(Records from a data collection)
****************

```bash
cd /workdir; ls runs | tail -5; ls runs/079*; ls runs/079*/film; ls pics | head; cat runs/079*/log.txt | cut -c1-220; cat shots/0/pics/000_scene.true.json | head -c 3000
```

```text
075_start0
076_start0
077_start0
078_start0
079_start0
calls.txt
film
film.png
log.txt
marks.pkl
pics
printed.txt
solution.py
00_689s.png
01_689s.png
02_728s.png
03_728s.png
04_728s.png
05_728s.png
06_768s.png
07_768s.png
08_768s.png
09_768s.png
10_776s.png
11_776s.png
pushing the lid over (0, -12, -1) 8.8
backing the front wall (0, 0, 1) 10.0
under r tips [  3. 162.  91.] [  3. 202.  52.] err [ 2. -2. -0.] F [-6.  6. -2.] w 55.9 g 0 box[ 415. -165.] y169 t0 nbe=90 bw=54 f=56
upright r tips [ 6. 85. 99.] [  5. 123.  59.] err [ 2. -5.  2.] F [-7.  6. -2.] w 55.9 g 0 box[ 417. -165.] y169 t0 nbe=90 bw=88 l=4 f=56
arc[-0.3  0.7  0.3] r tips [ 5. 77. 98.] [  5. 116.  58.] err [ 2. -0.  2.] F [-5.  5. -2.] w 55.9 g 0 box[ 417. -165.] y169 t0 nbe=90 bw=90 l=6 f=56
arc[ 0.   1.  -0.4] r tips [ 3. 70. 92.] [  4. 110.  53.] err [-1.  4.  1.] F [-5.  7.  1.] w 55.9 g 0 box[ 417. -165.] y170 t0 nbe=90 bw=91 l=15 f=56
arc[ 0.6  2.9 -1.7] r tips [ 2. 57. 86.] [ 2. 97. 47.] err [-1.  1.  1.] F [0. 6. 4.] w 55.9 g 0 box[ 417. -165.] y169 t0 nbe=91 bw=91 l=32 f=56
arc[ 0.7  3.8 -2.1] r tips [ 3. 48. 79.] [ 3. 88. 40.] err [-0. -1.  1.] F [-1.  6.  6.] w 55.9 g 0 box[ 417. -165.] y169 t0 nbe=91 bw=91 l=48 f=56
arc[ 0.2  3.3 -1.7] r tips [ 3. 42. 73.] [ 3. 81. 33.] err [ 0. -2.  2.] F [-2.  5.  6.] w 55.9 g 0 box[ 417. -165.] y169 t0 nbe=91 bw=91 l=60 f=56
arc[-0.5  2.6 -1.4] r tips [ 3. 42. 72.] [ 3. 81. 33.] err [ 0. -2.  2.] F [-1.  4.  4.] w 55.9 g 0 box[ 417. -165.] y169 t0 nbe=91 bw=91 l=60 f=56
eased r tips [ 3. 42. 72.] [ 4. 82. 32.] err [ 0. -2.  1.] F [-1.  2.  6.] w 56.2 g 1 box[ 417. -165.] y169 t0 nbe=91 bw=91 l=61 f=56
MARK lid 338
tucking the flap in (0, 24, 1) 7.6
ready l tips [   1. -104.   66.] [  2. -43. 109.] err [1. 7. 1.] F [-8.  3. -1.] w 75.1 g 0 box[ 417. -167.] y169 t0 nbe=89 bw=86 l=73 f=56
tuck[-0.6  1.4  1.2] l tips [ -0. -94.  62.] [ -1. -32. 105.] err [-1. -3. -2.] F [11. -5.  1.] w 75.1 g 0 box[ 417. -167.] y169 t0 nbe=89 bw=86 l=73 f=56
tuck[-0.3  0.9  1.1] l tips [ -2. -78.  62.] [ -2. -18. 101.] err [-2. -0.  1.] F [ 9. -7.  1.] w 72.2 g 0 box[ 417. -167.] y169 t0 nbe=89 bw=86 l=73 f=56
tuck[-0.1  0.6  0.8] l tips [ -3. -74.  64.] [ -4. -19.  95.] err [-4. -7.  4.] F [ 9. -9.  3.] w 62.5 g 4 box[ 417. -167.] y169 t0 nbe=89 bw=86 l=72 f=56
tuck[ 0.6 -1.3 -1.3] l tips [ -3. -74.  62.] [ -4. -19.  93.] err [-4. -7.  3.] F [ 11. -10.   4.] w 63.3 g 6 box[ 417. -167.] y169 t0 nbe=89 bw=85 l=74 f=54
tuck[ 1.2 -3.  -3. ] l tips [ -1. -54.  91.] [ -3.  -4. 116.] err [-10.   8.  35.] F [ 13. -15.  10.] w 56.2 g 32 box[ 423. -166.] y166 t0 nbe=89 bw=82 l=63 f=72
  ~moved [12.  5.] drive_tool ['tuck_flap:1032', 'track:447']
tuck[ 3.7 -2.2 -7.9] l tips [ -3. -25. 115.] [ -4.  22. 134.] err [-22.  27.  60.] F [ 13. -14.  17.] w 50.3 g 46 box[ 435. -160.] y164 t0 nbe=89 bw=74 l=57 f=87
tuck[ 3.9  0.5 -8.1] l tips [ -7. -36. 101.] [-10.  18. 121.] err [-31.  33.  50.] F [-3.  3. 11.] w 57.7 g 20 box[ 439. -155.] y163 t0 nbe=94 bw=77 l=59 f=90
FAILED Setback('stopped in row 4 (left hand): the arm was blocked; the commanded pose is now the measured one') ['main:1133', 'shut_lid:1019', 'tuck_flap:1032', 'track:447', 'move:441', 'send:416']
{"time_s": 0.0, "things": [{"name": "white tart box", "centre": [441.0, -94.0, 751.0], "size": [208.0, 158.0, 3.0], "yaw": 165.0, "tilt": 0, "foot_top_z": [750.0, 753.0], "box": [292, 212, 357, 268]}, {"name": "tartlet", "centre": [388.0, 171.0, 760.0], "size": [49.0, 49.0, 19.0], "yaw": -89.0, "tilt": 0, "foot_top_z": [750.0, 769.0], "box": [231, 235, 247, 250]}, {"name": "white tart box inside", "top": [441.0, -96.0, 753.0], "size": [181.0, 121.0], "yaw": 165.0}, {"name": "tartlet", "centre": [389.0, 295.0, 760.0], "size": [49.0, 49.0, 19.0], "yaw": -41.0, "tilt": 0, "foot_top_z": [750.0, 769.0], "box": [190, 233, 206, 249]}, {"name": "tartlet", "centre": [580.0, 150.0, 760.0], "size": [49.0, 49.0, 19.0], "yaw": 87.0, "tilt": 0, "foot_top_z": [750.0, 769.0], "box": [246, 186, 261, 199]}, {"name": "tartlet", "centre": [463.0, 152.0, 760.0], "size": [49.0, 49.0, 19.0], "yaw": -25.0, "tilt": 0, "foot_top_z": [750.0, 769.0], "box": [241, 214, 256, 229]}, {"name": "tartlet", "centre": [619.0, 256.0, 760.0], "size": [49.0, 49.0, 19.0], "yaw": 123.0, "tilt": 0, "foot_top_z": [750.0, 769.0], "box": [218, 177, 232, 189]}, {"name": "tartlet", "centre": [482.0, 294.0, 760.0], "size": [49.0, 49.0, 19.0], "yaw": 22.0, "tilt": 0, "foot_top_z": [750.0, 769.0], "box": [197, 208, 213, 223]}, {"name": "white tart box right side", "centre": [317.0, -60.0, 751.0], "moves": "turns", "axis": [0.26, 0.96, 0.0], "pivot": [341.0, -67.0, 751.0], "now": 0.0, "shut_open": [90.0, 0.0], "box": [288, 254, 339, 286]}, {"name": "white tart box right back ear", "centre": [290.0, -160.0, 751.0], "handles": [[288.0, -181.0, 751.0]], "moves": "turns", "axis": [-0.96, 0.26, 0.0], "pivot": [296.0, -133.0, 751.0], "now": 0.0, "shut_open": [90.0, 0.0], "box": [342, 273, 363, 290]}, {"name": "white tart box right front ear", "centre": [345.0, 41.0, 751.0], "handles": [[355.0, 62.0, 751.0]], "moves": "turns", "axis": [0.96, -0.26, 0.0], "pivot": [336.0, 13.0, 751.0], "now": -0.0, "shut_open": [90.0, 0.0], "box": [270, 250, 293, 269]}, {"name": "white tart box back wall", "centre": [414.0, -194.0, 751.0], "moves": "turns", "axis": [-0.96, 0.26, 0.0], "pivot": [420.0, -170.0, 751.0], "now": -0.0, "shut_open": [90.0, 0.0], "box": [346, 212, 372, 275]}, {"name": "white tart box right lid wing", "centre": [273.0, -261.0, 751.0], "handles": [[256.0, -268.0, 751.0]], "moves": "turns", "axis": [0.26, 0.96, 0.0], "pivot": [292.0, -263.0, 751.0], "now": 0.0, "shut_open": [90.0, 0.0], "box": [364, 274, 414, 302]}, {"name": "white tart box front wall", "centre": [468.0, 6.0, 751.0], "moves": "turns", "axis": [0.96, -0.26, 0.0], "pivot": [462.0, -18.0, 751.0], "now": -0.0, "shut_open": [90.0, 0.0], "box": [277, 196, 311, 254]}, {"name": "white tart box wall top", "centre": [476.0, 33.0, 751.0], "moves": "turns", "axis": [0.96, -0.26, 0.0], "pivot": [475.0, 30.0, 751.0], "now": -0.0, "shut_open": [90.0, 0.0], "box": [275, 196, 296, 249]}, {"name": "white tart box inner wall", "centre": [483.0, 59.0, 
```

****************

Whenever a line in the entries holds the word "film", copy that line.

cd /workdir; ls runs | tail -5; ls runs/079*; ls runs/079*/film; ls pics | head; cat runs/079*/log.txt | cut -c1-220; cat shots/0/pics/000_scene.true.json | head -c 3000
film
film.png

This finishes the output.